Monday, June 15, 2009

My Funny Man is Going Home And That Sinking Feeling.

I spend today with my friend 'Funny Man'. He told me that he is going home to New Zealand in two months time and ending his four years of traveling around the world. The news shocked me quite a bit. It makes me feels like I lost a friend.

Although, in truth, we will still keep in touch so we will still be friend. Except that it will be quite a while before I see him in person again.

I also help him located the washing hose so he can buy one for his apartment back in Wellington. He really love it as the way to clean up after the deed was done. I hope he will be able to install it easily back home.

I am going to miss him. He is very funny, fun to hang out with and fun to talk with. He did invited me to visit him in his hometown and that I can stay at his place. I think I will take him up on that in a couple of years time.

Lately I have been plagued by the 'Don't Want to Go to Work' feelings. Which I think, was triggered because of my soon to be boss. He reminded me over the phone, when we were discussing other issues, that he wants me to start working at the HQ next month.

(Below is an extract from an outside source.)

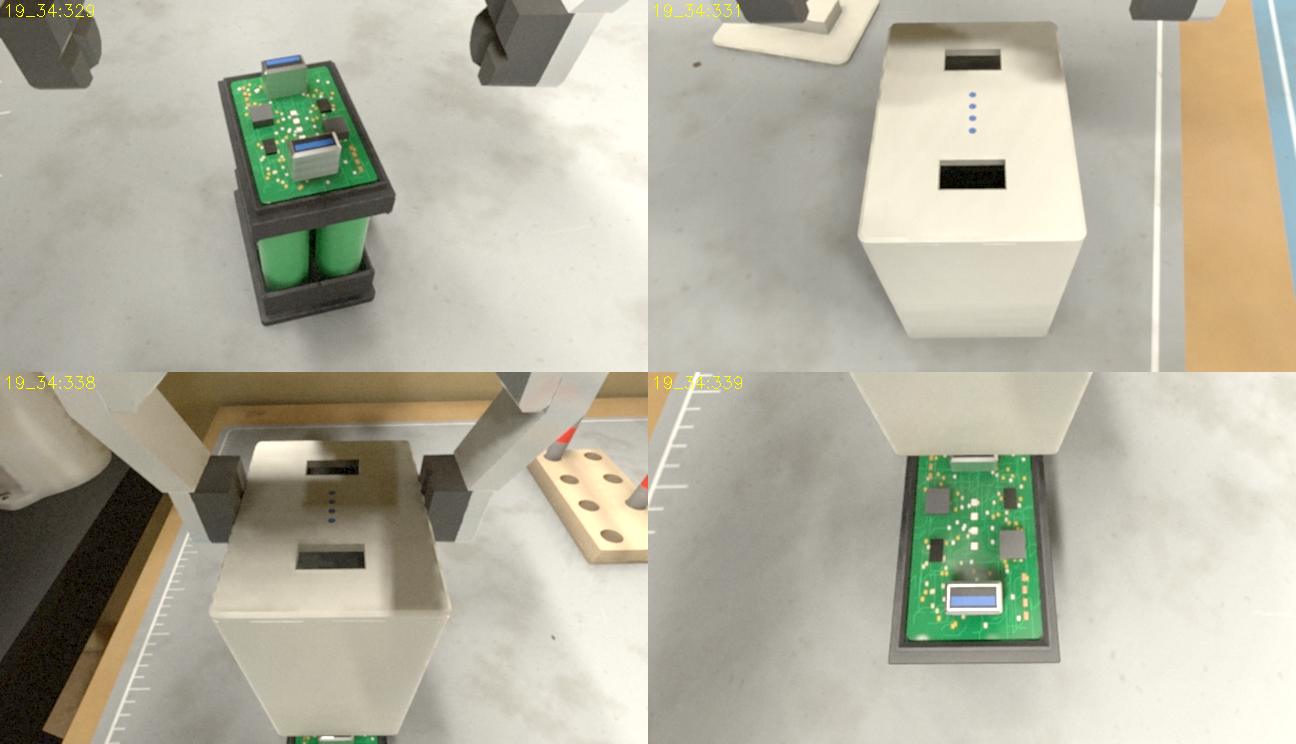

My heart and mood sank when he said that. While I knew that this is inevitable, it still hitting me harder than I though it would. I guess I am mentally not still want this to happen. I did not expect the sinking feeling to occurred. It seems that I was put this out of my mind until it hit me again.

When I tell my current boss of this, he said that it wasn't the IT manager's decision to make but rather the higher level manager. So we will see when will that happen. But we both agreed that it would not be for our best interests to prolong this more than it should.

I suppose it will be ok once the move happen since then I will accept that it actually happen and not just looming around the corner, making me worried like this.

I know that I am lucky that I still have a job, a decent paying one in fact. One that it allows me both financially and enough free time to start traveling. Yet my feeling is not in the best of mood to appreciate that. I will tough it out and see what happens.